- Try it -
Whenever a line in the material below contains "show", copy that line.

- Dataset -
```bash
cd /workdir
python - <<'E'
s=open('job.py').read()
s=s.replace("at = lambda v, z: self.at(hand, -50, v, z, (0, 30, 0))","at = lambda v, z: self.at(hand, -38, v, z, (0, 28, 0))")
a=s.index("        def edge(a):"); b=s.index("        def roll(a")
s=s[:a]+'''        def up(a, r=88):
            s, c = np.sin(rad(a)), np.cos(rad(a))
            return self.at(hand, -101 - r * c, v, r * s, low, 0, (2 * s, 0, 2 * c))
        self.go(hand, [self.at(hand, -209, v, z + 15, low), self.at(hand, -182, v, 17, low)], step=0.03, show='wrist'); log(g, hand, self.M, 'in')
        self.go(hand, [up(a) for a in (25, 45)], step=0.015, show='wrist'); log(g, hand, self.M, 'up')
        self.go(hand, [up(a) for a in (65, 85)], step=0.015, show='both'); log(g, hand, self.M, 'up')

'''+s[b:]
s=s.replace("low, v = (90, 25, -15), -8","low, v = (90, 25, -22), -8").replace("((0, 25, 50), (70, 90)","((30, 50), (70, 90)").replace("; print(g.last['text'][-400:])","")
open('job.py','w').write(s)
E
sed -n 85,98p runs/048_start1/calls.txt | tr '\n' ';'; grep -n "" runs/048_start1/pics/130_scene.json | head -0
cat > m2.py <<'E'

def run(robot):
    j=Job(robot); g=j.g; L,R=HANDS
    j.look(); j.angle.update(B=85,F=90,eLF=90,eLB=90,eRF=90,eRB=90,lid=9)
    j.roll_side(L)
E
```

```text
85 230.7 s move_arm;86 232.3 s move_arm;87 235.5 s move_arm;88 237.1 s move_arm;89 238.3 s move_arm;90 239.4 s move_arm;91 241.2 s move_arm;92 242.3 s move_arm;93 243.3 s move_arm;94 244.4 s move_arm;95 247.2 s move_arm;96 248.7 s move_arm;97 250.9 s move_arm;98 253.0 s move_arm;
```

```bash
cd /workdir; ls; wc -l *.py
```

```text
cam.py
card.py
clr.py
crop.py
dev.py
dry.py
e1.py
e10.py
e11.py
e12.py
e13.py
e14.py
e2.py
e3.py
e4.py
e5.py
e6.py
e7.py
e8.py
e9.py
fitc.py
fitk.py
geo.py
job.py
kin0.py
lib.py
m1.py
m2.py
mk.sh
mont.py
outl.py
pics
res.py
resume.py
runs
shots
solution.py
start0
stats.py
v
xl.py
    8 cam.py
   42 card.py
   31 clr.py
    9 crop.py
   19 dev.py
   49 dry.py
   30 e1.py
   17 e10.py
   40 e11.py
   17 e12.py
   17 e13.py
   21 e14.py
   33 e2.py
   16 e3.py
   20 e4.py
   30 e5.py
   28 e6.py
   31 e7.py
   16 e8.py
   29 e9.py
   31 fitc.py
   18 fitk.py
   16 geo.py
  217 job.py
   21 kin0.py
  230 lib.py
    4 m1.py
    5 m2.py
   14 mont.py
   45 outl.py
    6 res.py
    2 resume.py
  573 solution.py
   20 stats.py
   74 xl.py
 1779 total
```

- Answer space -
        self.go(hand, [self.at(hand, -209, v, z + 15, low), self.at(hand, -182, v, 17, low)], step=0.03, show='wrist'); log(g, hand, self.M, 'in')
        self.go(hand, [up(a) for a in (25, 45)], step=0.015, show='wrist'); log(g, hand, self.M, 'up')
        self.go(hand, [up(a) for a in (65, 85)], step=0.015, show='both'); log(g, hand, self.M, 'up')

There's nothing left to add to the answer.